Leopoldo Díaz, hábil husmeador de elegantes novedades, nos traduce una que otra poesía portuguesa; nos comienzan a llegar los ecos de un renacimiento en las letras brasileras y en notables revistas jóvenes; y de pronto un clamor doloroso nos anuncia al mismo tiempo que la muerte de Verlaine, la del gran poeta João de Deus.
El viejo João de Deus, «el poeta del amor», a quien Louis Pitate de Brinn Gaubast no ha vacilado en llamar «un Verlaine—con la pureza de un Lamartine», fué también un precursor de los artistas exquisitos que hoy han colocado a tan gran altura las letras portuguesas. Como en España, como entre nosotros, la exageración romántica, el lacrimoso, falso y grotesco lirismo personal que tuvo la fecundidad de una epidemia, halló en Portugal su falange en los seguidores de Palmeirim y João de Lemos.

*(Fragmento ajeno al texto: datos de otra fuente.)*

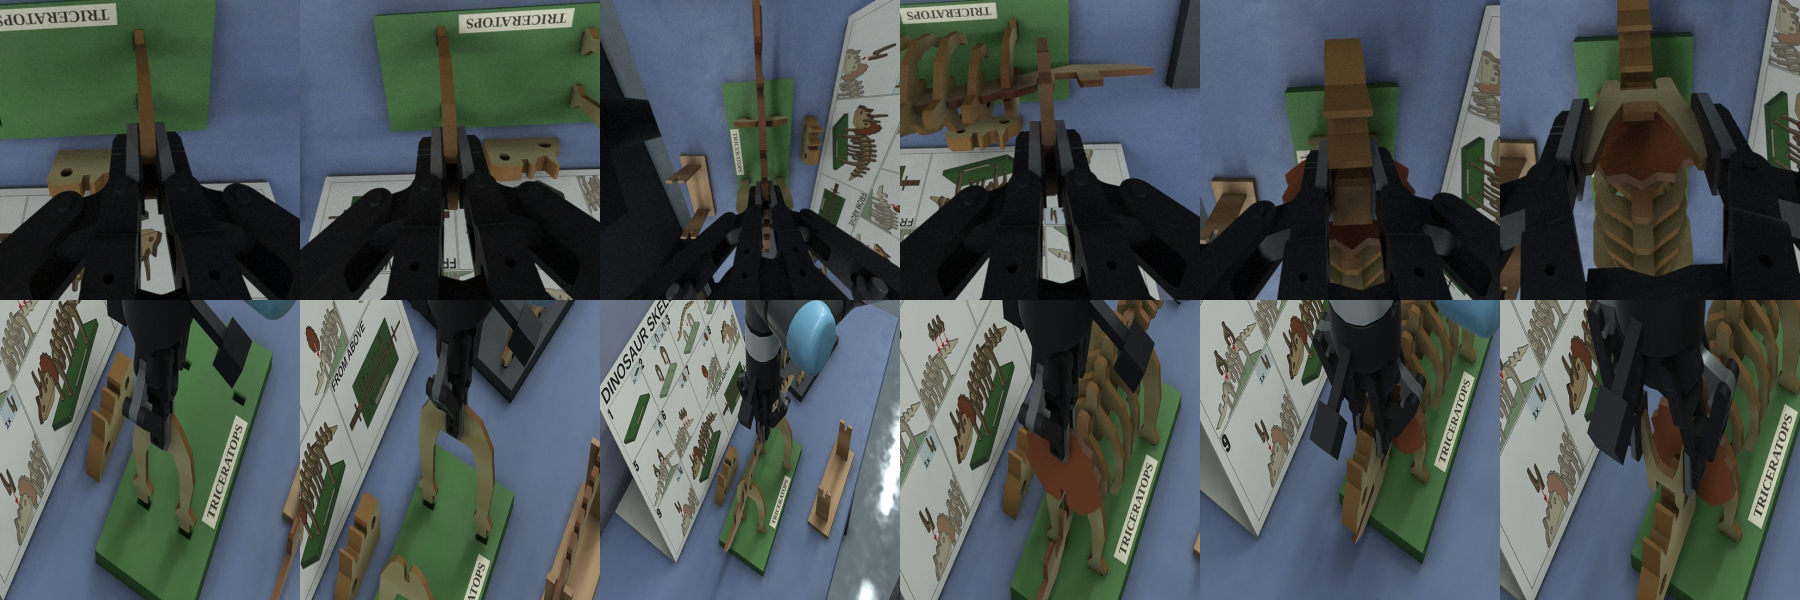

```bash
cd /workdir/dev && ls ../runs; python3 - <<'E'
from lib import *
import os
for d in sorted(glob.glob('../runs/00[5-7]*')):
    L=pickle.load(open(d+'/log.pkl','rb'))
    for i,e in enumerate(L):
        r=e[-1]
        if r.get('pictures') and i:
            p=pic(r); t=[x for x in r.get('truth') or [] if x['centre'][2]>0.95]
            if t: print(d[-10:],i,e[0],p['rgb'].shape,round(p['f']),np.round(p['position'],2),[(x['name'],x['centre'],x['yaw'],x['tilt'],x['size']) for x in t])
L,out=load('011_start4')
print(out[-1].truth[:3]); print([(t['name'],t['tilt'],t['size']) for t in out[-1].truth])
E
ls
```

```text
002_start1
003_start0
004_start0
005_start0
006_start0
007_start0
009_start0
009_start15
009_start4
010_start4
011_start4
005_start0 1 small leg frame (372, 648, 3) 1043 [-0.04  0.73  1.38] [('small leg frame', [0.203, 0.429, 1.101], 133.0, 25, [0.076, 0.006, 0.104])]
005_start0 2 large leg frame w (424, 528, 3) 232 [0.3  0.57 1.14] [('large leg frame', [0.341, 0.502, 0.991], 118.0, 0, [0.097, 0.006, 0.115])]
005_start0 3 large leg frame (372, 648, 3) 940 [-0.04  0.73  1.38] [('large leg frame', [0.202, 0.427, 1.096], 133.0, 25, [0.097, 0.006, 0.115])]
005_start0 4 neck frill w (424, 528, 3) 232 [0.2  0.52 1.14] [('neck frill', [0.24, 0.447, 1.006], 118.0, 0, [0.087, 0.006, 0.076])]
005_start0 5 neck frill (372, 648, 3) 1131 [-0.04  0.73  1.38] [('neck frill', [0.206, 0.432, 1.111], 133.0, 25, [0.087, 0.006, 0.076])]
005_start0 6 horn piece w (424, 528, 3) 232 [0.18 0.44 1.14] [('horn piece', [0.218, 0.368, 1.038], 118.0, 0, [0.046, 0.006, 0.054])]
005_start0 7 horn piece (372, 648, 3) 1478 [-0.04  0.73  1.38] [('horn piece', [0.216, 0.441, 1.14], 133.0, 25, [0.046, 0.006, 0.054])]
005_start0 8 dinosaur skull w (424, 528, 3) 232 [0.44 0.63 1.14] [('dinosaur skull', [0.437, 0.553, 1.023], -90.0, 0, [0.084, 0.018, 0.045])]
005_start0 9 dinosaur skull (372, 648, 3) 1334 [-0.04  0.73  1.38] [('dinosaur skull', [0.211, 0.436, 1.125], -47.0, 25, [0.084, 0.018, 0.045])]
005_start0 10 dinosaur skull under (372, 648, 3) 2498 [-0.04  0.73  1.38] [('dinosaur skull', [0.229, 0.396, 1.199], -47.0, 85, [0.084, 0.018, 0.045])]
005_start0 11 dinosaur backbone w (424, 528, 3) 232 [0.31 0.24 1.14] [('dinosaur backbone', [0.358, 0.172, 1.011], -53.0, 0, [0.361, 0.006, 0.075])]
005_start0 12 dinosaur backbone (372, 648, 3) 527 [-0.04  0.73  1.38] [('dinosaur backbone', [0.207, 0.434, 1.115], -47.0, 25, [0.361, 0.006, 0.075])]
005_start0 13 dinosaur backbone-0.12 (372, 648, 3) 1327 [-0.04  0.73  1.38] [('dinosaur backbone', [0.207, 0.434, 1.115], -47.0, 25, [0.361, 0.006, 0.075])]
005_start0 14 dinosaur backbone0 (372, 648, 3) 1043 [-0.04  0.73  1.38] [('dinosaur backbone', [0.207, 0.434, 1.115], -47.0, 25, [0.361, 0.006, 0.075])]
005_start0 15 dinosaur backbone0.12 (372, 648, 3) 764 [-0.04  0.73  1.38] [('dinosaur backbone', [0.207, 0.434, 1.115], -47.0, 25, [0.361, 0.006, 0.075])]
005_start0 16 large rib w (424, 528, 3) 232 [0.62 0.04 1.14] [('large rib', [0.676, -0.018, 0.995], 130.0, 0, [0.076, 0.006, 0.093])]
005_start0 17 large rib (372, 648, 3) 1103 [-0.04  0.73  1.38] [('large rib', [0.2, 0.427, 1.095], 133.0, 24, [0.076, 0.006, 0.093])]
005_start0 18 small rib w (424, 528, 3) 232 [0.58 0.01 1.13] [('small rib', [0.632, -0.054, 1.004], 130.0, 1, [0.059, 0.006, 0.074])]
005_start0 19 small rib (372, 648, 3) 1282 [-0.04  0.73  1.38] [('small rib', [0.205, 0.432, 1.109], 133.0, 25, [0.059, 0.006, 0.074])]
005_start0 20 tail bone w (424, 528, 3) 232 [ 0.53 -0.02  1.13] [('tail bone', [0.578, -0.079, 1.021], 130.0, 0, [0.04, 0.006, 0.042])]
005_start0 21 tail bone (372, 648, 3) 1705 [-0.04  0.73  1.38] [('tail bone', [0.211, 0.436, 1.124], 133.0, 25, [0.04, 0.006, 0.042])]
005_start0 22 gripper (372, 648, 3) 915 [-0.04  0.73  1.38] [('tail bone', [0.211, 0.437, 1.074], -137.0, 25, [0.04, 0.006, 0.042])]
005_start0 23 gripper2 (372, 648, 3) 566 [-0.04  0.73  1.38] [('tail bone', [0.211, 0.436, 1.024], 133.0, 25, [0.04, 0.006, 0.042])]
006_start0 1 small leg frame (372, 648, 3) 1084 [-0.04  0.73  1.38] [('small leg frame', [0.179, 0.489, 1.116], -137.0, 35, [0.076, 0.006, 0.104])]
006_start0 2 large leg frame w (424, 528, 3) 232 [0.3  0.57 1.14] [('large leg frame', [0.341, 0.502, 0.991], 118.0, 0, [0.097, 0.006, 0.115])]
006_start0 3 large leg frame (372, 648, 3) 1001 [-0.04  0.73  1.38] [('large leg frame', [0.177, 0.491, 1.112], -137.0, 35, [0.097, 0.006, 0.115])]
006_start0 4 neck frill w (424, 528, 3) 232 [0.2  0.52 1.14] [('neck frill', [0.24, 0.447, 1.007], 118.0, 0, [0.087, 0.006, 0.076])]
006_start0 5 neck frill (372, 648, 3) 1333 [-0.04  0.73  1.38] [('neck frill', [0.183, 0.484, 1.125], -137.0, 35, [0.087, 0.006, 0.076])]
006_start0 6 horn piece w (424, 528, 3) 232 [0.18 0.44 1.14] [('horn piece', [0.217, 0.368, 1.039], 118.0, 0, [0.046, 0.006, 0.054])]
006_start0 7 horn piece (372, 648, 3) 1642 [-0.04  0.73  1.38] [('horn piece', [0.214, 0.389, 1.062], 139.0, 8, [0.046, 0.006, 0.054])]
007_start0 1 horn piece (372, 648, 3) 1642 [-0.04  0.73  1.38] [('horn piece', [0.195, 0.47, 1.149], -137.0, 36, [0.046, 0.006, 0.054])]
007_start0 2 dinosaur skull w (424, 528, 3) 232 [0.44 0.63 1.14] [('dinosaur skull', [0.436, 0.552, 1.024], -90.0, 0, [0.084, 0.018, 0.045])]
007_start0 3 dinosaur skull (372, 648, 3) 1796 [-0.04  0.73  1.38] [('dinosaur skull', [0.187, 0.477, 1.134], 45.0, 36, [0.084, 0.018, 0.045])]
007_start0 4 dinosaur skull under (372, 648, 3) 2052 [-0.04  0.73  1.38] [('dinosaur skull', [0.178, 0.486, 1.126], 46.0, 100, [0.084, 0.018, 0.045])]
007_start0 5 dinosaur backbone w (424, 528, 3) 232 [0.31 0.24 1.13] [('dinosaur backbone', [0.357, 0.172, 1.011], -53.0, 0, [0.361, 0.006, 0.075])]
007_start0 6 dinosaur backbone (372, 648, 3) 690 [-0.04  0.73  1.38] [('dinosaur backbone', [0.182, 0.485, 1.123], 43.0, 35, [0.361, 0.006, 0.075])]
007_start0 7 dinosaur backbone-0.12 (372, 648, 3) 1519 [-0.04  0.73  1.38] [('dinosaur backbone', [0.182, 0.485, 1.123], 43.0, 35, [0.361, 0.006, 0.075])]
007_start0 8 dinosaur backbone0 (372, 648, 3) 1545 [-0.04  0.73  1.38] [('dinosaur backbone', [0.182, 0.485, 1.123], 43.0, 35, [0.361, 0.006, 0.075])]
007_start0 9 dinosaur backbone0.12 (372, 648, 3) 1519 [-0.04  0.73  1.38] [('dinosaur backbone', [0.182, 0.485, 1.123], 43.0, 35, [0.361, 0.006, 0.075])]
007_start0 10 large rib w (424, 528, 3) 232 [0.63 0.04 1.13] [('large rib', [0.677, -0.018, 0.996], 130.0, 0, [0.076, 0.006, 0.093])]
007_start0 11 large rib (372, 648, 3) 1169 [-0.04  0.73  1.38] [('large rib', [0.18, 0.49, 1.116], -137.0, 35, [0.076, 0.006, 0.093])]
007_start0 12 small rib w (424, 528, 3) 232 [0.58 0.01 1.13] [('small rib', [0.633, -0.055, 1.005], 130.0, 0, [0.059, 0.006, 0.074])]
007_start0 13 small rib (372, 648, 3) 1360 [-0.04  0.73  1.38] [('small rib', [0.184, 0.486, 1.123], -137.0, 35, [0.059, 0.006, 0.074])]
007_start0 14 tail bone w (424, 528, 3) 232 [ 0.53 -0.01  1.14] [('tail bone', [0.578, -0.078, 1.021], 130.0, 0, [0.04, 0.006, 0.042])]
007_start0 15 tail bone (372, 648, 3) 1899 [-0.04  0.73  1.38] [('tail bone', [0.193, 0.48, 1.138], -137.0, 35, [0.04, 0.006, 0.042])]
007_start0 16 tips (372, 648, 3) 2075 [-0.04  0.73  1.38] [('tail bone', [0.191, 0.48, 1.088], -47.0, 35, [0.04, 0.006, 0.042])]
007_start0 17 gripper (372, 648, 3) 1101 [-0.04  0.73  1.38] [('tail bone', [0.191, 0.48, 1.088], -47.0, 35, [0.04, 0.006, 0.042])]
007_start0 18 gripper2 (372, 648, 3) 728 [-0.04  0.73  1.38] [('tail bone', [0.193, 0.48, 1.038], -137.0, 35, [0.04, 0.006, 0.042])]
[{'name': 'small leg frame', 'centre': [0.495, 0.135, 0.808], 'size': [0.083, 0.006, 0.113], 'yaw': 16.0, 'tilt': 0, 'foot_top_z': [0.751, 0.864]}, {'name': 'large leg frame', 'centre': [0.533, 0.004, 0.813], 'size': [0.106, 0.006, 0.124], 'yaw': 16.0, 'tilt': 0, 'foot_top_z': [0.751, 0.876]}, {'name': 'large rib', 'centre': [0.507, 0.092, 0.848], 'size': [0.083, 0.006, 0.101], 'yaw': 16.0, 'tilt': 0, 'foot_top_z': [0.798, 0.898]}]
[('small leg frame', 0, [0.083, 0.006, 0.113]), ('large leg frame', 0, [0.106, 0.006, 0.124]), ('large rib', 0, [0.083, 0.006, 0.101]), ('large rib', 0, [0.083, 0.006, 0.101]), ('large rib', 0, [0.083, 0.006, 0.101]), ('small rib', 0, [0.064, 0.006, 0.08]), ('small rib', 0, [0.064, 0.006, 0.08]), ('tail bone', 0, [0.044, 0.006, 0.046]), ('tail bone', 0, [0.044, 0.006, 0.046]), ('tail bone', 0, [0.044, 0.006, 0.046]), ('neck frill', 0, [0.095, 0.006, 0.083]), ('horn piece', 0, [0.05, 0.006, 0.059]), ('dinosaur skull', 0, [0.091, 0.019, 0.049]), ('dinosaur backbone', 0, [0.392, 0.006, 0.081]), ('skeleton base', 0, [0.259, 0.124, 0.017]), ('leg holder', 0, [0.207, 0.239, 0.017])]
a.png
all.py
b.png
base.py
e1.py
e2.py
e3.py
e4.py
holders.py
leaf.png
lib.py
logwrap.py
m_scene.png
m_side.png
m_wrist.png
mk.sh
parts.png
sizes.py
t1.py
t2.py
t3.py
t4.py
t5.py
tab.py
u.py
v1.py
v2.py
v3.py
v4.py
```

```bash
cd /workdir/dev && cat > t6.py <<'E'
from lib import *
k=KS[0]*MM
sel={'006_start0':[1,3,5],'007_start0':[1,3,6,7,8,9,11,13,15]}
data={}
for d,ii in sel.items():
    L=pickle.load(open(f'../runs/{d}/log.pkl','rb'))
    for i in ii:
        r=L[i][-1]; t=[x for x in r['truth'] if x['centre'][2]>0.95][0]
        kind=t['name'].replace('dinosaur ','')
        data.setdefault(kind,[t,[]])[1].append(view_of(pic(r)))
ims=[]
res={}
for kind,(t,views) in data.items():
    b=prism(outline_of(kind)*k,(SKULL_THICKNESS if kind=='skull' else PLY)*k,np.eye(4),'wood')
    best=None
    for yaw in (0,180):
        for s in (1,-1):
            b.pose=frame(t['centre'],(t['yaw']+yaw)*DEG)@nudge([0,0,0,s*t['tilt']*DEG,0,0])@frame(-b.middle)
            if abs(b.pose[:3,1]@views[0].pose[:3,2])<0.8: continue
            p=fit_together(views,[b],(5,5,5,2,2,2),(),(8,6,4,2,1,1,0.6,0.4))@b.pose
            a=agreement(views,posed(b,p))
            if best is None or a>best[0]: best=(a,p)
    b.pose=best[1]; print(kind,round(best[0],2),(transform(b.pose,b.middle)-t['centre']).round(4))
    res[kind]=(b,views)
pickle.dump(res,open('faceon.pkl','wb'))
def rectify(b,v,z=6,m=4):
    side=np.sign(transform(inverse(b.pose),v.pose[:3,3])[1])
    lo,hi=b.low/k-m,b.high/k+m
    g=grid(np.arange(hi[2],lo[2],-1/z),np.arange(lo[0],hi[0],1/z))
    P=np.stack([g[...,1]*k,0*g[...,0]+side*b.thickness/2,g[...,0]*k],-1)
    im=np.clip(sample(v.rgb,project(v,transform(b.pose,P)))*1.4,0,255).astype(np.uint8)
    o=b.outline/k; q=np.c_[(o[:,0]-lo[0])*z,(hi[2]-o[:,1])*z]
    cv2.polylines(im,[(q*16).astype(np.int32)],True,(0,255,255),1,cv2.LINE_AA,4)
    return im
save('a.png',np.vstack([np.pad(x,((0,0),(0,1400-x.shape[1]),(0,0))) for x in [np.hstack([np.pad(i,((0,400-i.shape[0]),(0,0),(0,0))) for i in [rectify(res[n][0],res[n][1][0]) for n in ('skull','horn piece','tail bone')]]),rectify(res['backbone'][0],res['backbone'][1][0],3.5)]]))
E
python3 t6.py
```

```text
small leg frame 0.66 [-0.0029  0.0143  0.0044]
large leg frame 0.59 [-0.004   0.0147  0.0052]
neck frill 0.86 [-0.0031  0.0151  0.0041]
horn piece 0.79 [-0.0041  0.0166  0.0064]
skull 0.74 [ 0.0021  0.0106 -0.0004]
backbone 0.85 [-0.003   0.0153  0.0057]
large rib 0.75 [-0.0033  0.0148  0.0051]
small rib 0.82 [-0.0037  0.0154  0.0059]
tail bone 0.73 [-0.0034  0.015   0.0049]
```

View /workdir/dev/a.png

Contra esos se opuso João de Deus, ayudado por el triste y malogrado Soares de Passos, que iniciaron algo semejante a la labor parnasiana de Francia, pero poniendo en el fondo del vaso buen vino de emoción. La obra de João de Deus, condénsala en pocas palabras Teófilo Braga: «volvió a la elocución más ideal por la naturalidad; dió al verso la armonía indefectible por la concordancia de los acentos métricos con la acentuación de las palabras; hizo de la rima una sorpresa y al mismo tiempo un colorido vivo; combinó nuevas formas estróficas, renovando también el soneto y el terceto camonianos, con un tinte de gracia de los modismos populares. En la fábula de la «Cabra» o «Carneiro e o Cebado,» resolvió magistralmente el problema presentido por los llamados nephelibatas, de la remodelación de la estructura del verso; encontró que el verso puede quebrarse en los hemistiquios más caprichosos, y aun sin sílabas definidas, pero siempre cayendo dentro de la armonía fundamental y orgánica del verso tal como el oído romántico lo estableció. La perfección de la forma no bastaba para que João de Deus ejerciese un influjo inmediato; sería admirado como artista, pero no tendría el invencible poder de sugestión en los espíritus. Además de esa perfección parnasista, sus versos expresan estados de alma, la pasión íntima, vaga y casi timorata de los antiguos trovadores; aspiraciones indefinidas, como las de los neoplatónicos o petrarquistas del Renacimiento; la unción mística, como la de los versos de los poetas extáticos españoles; y, finalmente, la sátira mordiente, como la de los «goliardos» y estudiantes de la tuna de las universidades medioevales, cuyo espíritu se advierte en las estrofas de «Dinheiro,» la «Lata» y la «Marmelada». La impresión que produjo cuando la poesía caía desacreditada por las exageraciones ultra románticas, fué grande, se hizo sentir en una rápida transformación de gusto y esmero en los nuevos poetas. Con verdad y justicia, João de Deus fué proclamado el maestro de todos nosotros.»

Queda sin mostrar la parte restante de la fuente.